2:桃栗あんこ
日曜日。前日に指定されたものと、『桃栗あんこ』を持って、車で凧中総合病院に向かう。余山市の中央にあるため、駐車場も無料ではない。が、院内で患者訪問の印が押されれば、まずは、30分無料、患者説明の為の印が押されれば全額無料になる。ただ、そういうのが分かるのは、その病院を何度も使う時か、余裕のある時で、凧中に単独で来た私には頭から抜けやすい事柄である。しかも、病院の休日(時間外)であり、コロナで必要以上にガチガチな体制が組まれ始めたばかりの時だ。

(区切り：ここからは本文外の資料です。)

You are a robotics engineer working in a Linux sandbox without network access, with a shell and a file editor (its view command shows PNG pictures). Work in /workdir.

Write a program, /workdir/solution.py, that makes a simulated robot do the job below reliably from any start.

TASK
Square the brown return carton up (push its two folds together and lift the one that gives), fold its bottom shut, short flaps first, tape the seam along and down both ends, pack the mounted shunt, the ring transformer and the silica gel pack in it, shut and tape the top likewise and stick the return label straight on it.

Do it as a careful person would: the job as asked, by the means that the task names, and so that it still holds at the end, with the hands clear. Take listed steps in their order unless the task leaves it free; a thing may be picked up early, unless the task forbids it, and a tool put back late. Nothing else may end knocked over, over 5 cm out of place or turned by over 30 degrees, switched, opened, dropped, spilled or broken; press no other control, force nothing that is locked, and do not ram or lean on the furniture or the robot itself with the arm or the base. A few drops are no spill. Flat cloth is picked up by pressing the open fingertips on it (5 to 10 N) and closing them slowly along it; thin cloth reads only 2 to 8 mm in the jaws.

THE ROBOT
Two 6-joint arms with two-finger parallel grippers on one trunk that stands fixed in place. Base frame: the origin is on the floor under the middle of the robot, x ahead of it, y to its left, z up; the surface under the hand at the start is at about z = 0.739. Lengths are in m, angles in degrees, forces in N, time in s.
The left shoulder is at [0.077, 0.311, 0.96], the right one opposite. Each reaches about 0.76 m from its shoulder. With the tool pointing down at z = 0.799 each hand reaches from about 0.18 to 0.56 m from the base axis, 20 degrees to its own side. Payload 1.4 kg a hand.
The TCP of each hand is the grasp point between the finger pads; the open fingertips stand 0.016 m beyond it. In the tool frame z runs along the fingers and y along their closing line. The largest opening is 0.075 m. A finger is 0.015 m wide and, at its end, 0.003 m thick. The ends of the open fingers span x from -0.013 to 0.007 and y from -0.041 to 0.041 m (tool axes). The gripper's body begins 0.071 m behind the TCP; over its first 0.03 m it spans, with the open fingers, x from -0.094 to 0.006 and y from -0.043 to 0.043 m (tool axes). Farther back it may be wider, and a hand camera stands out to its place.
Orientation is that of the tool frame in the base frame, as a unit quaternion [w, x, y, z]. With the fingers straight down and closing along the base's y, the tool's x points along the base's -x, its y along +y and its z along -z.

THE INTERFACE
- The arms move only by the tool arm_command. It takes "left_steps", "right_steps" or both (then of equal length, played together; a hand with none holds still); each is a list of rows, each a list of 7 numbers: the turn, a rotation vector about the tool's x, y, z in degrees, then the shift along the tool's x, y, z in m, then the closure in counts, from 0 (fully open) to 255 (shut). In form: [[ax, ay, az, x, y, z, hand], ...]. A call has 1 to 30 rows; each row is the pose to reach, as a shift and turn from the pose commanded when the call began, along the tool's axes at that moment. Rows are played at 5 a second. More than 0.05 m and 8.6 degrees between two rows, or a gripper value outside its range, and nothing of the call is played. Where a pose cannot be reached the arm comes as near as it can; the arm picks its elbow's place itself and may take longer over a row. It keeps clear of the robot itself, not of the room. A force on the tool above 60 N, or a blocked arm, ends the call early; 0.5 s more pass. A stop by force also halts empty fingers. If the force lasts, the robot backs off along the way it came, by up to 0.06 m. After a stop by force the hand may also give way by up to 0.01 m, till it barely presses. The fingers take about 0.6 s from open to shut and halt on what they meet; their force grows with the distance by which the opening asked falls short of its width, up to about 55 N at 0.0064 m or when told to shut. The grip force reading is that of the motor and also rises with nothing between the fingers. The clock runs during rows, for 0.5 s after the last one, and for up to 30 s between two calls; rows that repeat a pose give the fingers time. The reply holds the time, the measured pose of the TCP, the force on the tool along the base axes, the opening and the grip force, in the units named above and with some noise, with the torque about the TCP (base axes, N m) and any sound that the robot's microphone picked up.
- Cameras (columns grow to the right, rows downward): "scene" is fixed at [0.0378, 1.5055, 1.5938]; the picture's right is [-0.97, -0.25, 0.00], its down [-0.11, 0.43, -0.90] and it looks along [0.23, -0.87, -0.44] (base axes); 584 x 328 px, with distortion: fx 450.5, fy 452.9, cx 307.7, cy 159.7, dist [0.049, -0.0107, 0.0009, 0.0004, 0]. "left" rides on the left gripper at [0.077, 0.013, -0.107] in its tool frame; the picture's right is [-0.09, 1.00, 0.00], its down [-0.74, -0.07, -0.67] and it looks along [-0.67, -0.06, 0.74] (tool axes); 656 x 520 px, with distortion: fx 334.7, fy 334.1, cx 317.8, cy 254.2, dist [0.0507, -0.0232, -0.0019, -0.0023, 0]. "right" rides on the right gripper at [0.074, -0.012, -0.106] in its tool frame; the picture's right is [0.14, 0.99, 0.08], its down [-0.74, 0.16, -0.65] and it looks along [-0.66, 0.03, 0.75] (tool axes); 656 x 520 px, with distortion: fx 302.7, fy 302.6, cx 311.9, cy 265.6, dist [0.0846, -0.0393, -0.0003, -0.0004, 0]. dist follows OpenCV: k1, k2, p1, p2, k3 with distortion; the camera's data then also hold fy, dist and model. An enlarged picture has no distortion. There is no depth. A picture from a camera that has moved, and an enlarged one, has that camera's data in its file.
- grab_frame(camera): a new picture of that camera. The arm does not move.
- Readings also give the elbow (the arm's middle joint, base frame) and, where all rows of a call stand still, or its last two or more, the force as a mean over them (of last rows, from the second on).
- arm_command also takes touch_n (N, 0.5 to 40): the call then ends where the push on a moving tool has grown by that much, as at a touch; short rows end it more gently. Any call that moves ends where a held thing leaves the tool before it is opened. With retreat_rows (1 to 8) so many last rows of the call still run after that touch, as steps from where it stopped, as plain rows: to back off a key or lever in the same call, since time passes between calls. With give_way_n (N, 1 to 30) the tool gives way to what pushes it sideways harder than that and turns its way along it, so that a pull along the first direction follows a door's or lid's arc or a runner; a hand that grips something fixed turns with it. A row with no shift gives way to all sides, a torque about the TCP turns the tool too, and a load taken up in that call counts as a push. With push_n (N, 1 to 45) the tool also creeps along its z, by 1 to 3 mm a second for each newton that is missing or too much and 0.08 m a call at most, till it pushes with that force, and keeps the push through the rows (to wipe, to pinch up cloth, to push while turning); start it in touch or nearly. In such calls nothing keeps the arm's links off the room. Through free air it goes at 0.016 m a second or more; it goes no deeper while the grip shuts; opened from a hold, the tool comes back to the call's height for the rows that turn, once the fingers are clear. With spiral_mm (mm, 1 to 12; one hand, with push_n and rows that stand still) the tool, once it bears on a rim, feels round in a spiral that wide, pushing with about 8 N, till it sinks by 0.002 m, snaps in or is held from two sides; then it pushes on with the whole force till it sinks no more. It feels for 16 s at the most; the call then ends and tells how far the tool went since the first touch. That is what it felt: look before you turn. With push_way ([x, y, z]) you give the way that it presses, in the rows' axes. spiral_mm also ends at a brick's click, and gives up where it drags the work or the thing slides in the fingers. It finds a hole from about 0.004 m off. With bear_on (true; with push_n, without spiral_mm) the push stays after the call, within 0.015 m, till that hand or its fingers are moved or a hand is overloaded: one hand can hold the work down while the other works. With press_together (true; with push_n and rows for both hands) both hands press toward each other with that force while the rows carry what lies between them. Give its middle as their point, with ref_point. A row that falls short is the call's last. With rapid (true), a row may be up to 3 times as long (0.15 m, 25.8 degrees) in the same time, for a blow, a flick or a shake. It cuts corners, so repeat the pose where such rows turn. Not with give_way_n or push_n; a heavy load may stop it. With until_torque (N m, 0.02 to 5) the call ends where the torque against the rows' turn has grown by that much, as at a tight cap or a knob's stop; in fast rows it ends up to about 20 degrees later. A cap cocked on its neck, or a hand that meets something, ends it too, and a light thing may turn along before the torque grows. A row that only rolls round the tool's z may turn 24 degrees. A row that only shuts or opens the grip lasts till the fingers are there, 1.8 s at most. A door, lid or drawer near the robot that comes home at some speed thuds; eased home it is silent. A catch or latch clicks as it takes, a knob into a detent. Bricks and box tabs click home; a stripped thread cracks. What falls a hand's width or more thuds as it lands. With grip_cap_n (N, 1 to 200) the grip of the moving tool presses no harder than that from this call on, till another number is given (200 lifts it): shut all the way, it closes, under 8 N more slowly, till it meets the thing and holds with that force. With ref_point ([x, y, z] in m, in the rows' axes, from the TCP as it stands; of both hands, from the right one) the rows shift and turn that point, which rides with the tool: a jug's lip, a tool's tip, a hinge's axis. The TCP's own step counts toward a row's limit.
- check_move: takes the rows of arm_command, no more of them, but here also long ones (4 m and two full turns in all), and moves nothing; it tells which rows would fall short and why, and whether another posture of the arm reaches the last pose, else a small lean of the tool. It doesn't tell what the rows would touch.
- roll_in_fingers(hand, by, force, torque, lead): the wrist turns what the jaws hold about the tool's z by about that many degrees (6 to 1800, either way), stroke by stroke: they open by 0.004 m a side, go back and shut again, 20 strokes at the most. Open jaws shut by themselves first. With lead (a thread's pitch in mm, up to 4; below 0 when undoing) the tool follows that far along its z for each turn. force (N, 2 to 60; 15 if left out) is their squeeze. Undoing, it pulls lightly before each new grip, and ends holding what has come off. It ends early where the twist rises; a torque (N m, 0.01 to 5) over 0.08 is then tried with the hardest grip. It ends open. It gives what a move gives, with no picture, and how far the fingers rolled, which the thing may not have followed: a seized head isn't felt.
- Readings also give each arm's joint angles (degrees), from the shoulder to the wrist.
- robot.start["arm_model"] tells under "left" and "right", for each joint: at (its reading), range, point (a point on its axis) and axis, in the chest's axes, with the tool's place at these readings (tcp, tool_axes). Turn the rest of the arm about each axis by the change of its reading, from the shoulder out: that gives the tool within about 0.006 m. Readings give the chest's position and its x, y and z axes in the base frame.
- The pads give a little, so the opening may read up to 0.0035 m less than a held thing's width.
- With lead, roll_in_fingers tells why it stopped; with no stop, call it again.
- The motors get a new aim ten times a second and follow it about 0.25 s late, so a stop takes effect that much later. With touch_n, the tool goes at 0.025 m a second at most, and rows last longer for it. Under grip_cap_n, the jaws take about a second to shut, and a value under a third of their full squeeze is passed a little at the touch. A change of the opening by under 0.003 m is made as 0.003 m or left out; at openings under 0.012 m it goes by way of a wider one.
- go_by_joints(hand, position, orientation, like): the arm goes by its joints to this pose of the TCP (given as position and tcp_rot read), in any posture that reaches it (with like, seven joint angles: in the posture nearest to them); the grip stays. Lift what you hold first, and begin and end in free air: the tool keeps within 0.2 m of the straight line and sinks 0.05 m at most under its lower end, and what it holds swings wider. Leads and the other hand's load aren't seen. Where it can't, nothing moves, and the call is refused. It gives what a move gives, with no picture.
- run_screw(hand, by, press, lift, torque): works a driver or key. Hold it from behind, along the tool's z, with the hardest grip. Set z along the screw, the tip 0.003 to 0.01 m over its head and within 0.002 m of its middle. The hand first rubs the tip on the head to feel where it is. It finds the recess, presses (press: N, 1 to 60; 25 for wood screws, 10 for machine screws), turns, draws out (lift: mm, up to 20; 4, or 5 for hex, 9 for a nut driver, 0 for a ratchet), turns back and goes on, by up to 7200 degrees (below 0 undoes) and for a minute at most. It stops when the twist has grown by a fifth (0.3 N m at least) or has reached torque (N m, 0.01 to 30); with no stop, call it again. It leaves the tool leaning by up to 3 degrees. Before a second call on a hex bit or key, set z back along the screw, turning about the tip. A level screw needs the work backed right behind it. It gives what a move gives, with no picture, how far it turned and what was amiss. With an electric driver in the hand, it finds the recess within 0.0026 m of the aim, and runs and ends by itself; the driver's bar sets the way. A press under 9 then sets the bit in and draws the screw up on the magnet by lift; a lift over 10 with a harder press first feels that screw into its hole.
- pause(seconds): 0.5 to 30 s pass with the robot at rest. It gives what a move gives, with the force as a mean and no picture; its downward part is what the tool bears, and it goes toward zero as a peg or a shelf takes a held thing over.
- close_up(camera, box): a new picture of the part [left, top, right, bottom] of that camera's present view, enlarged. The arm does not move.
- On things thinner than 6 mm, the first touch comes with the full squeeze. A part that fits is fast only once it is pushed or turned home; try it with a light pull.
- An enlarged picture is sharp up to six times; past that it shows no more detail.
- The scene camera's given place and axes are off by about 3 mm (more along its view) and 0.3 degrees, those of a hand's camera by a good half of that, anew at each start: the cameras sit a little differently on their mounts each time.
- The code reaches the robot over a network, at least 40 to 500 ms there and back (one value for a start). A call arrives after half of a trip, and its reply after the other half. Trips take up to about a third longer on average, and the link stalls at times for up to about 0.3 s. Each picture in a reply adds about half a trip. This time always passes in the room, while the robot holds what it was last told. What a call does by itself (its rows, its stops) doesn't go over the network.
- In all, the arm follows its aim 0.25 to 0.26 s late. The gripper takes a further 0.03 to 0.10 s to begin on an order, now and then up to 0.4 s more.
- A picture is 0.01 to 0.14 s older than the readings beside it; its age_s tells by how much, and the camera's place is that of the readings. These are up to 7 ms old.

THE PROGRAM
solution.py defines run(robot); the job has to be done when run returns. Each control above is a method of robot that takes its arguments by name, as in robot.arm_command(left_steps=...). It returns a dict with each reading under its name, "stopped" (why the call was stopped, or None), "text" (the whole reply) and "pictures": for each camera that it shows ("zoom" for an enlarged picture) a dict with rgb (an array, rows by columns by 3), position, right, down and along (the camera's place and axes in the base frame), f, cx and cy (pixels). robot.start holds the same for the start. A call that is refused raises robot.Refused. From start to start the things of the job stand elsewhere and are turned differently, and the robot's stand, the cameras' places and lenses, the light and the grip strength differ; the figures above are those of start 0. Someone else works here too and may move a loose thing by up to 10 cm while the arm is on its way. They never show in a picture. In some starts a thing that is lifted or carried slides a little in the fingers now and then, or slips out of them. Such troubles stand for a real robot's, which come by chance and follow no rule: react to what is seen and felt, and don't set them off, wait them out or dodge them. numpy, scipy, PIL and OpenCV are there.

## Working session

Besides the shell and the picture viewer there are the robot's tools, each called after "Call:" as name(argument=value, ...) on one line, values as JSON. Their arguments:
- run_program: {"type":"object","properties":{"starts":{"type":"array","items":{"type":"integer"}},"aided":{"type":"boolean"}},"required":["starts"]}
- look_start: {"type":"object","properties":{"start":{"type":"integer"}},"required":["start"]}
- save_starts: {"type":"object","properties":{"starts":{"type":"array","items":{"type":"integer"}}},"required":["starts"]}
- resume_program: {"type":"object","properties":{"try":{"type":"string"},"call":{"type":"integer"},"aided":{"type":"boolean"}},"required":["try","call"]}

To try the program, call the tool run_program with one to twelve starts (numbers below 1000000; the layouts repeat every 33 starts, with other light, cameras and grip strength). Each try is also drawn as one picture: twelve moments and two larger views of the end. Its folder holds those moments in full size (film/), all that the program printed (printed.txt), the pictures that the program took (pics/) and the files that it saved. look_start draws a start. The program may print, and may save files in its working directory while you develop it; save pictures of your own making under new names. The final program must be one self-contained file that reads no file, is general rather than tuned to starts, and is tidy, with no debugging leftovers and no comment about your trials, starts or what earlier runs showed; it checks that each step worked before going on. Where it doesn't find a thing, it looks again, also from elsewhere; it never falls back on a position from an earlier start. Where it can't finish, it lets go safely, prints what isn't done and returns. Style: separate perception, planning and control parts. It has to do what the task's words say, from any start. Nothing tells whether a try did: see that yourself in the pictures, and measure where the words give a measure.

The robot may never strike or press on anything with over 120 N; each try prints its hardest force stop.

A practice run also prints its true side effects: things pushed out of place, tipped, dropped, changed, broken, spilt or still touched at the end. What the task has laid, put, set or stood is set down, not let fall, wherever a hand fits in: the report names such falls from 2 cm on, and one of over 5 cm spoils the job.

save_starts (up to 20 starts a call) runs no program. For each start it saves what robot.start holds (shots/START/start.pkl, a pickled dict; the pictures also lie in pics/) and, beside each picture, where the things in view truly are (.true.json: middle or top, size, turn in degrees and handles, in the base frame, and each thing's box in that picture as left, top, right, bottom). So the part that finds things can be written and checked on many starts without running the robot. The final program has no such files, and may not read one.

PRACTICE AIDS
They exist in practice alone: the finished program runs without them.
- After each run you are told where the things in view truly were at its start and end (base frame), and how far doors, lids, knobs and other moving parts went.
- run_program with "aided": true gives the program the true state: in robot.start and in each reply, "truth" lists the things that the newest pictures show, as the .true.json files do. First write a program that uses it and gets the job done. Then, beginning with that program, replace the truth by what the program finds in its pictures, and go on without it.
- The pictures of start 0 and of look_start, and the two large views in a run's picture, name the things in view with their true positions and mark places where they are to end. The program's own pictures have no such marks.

救急の部屋の前に行き、インターホンを押すと、看護師が出てきて、私の体温を測定し、健康チェックをして紙に記載した。
「これが言われていたものです。」
「こちらがお預かりしていた毛布とお洋服ですね。」
「あと、これ、皆さんで召し上がってください。」
私は、すかさず『桃栗あんこ』を差し出した。
「申し訳ありませんが、当病院では、患者様からスタッフへの贈答品はいただいておりません。お気持ちだけ受け取っておきます。」
むー。残念だが、この対応は少し見直した。かつて、20年前頃は手術前に医者に贈り物をしろと言われていた気がする。いろいろ押したのだが、受け取られなかった。
なお、その日は部屋に入れてもらえなかった。そこで様子を聞くと、
「昨日と同じですよ。」
と帰ってくる。琉は、前日の最後の、意識のある状態で、看護師に日にち、名前、年齢、自分が塾講師であることを答え、さらに多少雑談を飛ばしていたらしい。
「あ、飲み物をいくらか買っておいてください。」
看護師によると、琉は水をよく飲むので足りなくなるそうだ。今の感じではあまり大事は無い。その階の自動販売機でいろんな種類のペットボトルを購入し、その人に託した。そこで帰途についた。
さて。『桃栗あんこ』である。私は『桃栗あんこ』が嫌いだ。さらには、琉はカステラが駄目である。同居を始めてから、カステラは水気がなくて喉に詰まるから嫌だと言っていた。要するに、この形態で食べられることがない。
日曜はまだ時間がある。私は全てを餡とカステラに分離することにした。カステラは水分を飛ばせばラスクになると見たことがある。ラスクは少々日持ちがしそうだ。そして、餡は水で練ってお汁粉とか別のものにできるのではないだろうか。琉は、カステラの大きさで水気がないのはだめだが、ラスクまで小さくしてカチカチであれば問題がない。琉は、いつまでたっても健康な歯が自慢なのだ。
そこで、私はカステラを切って、250℃のオーブンで30分ほど焼いてラスクにし、餡を鍋で煮詰めて部分的に取り出し、お汁粉にして食べた。ラスクは結構おいしく出来、別に分けた餡も悪くはなかったが、金輪際『桃栗あんこ』は要らないと思った。